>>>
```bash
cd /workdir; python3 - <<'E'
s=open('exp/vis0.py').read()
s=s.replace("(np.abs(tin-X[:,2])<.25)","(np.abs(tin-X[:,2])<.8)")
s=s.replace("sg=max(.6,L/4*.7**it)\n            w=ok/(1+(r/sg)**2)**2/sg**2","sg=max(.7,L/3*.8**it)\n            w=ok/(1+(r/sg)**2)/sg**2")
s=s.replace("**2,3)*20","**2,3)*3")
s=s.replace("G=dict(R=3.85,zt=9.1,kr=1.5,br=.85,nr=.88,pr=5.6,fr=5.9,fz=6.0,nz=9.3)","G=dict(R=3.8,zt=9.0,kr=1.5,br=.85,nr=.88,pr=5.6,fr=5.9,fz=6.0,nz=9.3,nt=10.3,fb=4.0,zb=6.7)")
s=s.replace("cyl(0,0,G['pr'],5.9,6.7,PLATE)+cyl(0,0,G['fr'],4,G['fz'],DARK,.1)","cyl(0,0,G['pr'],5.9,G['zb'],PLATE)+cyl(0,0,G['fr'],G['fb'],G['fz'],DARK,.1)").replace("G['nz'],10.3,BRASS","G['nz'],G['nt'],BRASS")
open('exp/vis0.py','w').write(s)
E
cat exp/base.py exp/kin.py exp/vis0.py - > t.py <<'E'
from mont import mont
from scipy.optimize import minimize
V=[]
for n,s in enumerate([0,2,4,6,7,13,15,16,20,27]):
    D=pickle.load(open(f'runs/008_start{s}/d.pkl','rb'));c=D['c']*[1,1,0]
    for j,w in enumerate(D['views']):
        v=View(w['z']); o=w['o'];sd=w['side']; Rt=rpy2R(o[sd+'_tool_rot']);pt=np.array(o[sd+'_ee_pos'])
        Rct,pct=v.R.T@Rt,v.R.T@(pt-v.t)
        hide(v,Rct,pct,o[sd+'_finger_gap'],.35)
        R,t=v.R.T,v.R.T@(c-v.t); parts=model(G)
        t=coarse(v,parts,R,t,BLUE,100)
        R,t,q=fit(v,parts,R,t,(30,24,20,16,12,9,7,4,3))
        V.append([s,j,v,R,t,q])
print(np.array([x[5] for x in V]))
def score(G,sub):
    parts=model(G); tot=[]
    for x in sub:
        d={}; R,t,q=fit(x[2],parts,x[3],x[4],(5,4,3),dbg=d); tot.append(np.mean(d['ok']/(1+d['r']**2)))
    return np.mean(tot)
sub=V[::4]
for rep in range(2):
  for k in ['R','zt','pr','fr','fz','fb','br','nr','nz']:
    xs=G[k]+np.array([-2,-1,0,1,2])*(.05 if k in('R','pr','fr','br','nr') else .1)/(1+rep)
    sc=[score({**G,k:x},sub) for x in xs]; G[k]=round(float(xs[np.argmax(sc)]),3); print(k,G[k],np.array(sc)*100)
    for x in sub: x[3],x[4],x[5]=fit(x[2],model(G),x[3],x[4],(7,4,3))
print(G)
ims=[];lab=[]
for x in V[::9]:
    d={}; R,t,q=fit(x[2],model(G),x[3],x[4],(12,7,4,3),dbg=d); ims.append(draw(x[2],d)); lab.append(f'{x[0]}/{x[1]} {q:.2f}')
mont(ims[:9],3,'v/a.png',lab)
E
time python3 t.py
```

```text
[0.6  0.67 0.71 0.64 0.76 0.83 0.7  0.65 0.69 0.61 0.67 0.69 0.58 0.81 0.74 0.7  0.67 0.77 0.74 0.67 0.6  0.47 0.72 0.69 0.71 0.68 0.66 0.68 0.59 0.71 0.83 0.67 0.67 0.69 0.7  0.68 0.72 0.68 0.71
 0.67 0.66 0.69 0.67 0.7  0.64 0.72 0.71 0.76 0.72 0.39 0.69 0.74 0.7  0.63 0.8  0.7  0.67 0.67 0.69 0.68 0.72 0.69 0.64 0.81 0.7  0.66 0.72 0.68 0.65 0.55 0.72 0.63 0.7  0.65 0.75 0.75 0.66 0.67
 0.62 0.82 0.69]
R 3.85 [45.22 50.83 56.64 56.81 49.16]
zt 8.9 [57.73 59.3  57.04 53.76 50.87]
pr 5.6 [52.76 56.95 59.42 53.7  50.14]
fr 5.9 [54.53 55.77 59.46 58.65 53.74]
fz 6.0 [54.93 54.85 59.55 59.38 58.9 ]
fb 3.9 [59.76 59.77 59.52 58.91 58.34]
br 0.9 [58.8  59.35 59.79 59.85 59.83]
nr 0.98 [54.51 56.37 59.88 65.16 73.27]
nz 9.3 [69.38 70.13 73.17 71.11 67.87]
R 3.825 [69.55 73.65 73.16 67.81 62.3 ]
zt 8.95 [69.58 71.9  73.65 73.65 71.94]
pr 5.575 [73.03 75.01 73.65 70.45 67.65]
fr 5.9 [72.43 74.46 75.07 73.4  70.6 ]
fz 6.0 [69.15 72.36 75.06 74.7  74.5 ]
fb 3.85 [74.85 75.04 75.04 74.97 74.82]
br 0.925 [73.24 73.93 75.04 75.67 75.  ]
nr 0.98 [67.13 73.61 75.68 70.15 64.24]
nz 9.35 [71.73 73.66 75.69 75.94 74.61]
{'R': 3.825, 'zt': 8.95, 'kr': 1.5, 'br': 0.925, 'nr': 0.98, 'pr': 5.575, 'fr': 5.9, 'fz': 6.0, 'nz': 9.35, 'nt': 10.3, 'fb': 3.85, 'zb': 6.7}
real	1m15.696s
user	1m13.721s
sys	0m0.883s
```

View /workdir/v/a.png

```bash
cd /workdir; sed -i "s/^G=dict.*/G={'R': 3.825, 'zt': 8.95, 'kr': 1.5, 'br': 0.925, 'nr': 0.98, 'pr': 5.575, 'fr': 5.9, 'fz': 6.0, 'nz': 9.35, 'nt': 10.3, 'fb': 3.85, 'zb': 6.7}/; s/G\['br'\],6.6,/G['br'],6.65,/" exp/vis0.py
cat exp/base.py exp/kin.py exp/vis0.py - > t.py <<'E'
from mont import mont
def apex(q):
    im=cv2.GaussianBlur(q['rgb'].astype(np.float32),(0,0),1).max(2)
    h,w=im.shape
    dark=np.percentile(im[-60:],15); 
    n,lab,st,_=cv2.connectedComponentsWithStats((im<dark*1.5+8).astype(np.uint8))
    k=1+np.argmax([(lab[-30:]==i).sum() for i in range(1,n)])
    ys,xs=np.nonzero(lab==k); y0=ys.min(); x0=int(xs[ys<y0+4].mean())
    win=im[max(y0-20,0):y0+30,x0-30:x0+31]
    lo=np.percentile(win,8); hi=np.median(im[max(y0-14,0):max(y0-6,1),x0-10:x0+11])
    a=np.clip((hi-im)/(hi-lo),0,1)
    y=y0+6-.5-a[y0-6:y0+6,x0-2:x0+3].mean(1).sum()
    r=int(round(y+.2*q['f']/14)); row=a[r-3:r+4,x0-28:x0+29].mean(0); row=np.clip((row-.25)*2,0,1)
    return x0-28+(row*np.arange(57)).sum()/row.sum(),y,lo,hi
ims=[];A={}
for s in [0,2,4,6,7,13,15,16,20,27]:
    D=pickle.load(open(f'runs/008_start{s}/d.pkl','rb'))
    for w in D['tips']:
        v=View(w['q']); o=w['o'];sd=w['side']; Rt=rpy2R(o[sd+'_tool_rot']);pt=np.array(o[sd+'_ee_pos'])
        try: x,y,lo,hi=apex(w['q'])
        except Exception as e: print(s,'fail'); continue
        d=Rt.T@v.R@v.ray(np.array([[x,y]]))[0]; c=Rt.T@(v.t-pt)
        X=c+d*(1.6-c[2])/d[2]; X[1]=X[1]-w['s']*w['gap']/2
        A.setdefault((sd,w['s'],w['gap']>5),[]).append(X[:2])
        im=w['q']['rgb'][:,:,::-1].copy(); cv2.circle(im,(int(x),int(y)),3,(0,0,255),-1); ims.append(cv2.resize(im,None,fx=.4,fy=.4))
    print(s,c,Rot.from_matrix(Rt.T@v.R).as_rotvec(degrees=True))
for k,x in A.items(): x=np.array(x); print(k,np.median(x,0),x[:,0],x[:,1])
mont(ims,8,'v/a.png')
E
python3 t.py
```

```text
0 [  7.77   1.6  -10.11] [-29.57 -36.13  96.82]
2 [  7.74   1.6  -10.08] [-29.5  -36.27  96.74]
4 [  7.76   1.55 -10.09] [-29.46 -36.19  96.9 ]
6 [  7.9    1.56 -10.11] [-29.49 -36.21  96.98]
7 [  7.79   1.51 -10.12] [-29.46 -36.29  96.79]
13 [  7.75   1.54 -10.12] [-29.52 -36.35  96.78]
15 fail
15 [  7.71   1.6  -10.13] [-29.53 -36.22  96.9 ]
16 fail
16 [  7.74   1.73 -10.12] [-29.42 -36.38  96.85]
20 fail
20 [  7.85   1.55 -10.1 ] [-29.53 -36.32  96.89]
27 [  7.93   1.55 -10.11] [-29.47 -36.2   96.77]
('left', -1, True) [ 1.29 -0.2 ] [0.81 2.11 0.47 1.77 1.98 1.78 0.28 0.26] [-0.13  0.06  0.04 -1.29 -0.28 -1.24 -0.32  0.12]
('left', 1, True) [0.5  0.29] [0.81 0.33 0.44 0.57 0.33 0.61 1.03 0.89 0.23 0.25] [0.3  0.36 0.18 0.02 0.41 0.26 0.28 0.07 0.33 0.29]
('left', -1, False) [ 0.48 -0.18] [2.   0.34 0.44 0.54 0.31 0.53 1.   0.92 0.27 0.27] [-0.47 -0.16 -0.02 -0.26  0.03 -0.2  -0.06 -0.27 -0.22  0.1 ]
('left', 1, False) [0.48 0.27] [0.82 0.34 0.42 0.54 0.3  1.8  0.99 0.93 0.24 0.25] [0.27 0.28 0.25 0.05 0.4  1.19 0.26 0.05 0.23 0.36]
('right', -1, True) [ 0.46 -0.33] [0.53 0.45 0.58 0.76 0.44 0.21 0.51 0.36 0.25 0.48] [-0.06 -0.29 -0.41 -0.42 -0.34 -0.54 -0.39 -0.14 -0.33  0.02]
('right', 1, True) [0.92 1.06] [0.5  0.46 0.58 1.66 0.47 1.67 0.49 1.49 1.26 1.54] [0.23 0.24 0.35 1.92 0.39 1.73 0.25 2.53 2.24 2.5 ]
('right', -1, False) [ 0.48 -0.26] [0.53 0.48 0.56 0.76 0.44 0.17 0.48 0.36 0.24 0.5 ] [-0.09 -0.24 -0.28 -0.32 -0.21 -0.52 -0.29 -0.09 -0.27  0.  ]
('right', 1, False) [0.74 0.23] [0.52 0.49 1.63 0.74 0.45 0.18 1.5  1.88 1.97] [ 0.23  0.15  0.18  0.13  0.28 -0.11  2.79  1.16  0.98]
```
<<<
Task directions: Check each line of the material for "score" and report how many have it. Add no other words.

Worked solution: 2